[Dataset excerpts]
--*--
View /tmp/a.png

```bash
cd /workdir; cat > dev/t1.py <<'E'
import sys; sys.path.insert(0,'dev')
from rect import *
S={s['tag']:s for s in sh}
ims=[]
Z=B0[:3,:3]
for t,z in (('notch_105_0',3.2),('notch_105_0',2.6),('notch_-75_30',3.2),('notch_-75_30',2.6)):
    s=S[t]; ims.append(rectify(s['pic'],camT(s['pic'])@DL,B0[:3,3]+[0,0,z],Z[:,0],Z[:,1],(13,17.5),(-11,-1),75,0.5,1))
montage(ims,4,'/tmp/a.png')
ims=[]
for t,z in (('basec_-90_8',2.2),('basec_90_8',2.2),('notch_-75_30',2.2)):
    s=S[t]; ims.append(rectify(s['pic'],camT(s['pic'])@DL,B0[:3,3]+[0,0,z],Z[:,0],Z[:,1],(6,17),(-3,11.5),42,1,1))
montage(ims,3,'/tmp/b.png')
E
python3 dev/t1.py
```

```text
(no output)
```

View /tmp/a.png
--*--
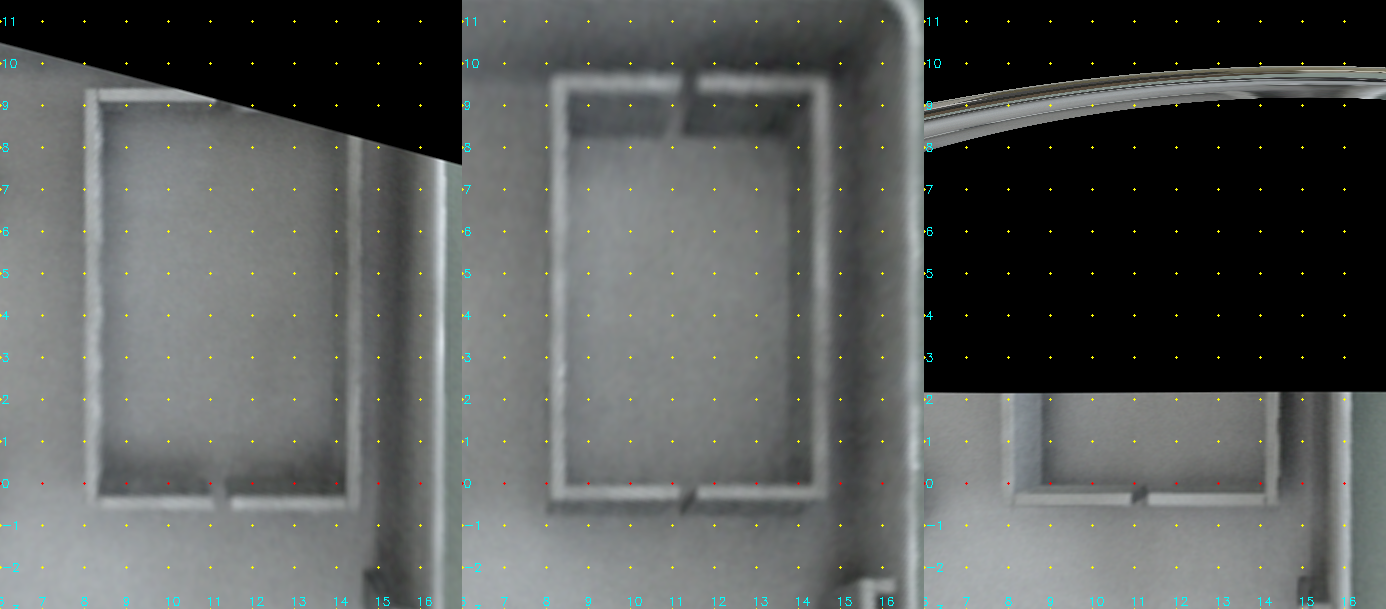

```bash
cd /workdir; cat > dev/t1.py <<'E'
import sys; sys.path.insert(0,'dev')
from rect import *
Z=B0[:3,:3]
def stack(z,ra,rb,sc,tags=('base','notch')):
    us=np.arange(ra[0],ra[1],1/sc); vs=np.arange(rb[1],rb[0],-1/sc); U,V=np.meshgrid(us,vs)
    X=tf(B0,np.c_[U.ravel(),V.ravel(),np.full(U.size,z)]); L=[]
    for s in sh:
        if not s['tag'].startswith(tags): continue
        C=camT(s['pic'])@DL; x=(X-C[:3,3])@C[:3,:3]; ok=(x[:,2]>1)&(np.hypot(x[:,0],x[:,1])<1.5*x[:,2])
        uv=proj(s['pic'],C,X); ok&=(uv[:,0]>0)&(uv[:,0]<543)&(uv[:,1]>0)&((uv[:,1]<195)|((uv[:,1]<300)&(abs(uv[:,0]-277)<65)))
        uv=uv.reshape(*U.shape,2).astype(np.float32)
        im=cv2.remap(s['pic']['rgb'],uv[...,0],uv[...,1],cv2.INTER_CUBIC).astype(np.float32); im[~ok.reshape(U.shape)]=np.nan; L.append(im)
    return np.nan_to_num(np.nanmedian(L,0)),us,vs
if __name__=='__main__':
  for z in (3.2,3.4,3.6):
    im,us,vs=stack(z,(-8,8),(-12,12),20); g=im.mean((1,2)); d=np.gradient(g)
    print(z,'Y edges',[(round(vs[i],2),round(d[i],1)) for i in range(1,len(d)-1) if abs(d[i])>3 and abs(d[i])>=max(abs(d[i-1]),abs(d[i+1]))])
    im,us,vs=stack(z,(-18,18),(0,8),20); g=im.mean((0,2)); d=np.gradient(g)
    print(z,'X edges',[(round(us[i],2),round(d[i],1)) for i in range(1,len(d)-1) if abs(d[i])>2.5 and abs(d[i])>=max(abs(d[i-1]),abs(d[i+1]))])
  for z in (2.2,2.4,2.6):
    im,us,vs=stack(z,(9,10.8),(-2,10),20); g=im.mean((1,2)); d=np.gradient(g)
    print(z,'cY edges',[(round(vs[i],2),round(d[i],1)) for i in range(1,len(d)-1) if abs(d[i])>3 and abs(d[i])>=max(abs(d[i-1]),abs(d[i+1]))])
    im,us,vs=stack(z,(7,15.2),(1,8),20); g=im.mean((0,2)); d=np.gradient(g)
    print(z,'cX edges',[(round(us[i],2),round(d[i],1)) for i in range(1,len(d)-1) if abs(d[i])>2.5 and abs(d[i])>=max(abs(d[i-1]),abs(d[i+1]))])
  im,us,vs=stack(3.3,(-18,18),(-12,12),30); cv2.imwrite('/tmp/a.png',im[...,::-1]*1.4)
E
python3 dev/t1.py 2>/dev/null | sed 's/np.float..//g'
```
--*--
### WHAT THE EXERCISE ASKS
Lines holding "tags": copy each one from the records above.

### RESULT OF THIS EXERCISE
def stack(z,ra,rb,sc,tags=('base','notch')):
        if not s['tag'].startswith(tags): continue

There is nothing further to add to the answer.